Biomimetic micropump: Leveraging a novel propagative rhythmic membrane function

Abstract

We discuss bioinspired pumping mechanism in a microfluidic configuration, consistent with the newly formulated propagative rhythmic contraction–expansion of a membrane attached to the channel wall. We aptly demonstrate the kinematics of the proposed membrane function and describe the wall profile developed due to the propagative expansion–contraction phases of the actuation cycle. The transport equations governing the flow dynamics are solved analytically in the purview of the lubrication theory. An analysis of the proposed model establishes that the fluidic functionality of a channel equipped with a single elastic membrane that operates following the propagation expansion-contraction modes can produce a unidirectional flow, and acts as a micropump in the process.

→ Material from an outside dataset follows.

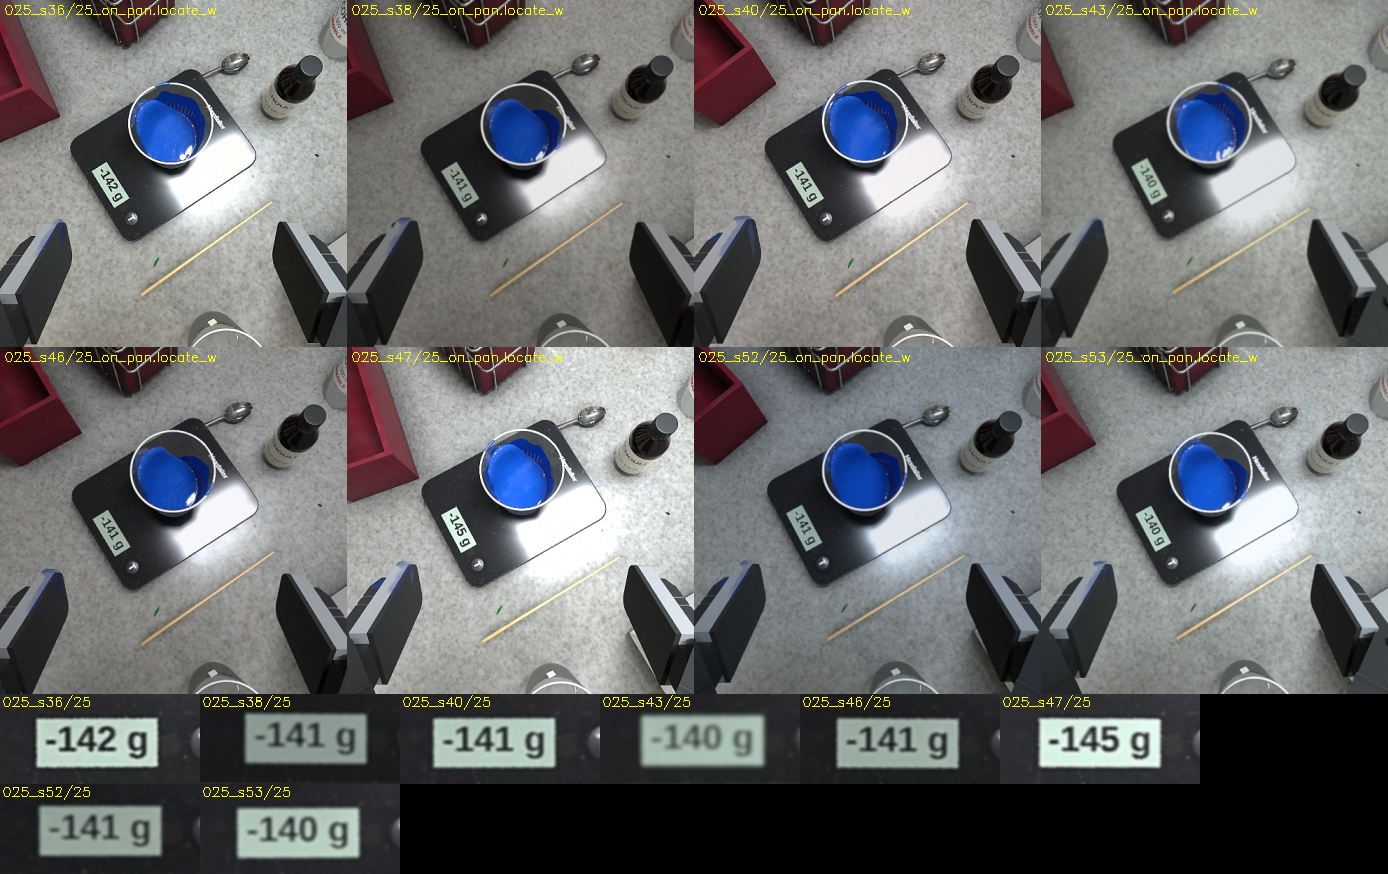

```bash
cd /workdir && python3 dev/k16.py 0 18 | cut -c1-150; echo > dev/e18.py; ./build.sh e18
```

By depicting the flow velocity, velocity contours, and streamlines patterns in the flow pathway, we discuss and demonstrate the eventual consequence of these flow parameters to the net throughput during both the compression and expansion phases of the process. We establish the efficacy of the novel membrane function by demonstrating augmented net throughput obtained from the proposed configuration. The membrane function developed in this endeavor will provide greater flexibility to the researchers to carry out further research in the field and will make the underlying analysis even easier in systems that utilize electromagnetic fields in the flow system.